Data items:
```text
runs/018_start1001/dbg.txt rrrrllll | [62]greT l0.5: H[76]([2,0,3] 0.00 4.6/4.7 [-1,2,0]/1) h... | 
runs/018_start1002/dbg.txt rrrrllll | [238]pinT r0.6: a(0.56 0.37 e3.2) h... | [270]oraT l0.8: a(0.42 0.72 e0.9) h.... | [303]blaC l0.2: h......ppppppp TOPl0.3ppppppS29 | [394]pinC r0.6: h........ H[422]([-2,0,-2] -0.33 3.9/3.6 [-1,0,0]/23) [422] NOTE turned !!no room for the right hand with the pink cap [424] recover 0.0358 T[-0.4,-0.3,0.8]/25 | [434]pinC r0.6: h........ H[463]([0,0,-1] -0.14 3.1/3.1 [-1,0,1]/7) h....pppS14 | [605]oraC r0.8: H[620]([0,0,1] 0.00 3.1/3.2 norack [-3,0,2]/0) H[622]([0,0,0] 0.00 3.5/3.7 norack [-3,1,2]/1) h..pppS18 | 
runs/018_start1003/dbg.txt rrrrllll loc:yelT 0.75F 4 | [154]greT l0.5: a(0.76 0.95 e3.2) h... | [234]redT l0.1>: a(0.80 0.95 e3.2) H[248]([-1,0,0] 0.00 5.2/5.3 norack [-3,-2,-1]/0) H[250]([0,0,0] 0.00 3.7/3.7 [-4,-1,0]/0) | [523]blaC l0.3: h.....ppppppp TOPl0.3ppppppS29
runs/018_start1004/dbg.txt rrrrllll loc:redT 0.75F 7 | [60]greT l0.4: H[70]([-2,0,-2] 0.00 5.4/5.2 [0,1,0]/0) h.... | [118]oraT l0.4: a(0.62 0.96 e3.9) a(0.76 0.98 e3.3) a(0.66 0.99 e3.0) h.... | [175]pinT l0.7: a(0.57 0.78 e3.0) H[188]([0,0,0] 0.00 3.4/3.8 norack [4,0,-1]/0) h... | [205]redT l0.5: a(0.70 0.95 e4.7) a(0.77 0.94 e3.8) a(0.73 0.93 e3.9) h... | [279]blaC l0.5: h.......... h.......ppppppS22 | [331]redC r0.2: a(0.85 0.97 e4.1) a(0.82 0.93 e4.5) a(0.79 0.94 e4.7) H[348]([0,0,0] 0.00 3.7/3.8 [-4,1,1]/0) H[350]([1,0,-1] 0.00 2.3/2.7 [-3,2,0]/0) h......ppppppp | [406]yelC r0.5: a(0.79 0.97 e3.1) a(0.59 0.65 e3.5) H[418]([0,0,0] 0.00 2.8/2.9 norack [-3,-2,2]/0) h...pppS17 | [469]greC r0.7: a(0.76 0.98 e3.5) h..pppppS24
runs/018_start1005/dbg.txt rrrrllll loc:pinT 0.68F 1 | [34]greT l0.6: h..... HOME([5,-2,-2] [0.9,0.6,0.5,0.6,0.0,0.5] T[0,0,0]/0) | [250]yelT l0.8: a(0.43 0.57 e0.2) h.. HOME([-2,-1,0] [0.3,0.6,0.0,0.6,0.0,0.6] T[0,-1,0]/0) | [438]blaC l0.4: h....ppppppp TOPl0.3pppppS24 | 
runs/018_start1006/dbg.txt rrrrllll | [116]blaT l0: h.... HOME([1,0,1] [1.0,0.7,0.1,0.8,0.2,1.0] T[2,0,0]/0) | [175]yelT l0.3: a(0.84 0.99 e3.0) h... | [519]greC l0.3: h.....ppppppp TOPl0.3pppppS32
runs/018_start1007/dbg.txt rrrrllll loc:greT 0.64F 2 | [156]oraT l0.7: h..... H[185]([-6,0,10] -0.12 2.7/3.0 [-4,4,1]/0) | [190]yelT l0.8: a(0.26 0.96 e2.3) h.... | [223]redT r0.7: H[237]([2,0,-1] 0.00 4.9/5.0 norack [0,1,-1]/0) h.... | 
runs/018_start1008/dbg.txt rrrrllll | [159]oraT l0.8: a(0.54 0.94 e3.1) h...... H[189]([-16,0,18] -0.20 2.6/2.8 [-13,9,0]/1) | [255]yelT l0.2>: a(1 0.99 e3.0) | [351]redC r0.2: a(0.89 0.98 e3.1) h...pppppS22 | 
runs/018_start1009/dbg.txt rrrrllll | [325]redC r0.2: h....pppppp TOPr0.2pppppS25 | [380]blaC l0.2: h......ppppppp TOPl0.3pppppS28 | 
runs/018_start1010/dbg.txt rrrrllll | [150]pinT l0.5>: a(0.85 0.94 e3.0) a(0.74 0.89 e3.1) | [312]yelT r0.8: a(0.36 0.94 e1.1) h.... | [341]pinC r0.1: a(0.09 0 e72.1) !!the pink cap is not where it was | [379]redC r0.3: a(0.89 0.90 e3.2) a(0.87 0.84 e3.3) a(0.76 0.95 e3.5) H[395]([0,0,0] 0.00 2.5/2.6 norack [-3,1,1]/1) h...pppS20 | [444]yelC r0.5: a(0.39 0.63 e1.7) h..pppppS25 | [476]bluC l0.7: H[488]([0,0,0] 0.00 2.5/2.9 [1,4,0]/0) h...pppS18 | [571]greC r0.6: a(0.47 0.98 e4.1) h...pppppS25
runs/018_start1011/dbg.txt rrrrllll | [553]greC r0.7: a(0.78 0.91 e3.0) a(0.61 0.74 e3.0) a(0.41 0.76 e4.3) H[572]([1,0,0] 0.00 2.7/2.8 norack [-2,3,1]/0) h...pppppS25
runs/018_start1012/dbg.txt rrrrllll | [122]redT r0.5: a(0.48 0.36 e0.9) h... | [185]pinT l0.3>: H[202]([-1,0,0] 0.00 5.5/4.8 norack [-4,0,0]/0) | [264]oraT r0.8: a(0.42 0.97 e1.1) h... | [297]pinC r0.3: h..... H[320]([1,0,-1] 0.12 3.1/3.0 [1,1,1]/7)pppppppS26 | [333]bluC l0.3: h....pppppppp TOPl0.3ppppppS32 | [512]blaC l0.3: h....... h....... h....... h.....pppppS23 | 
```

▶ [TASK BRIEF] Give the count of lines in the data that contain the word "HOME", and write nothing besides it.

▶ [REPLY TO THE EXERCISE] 2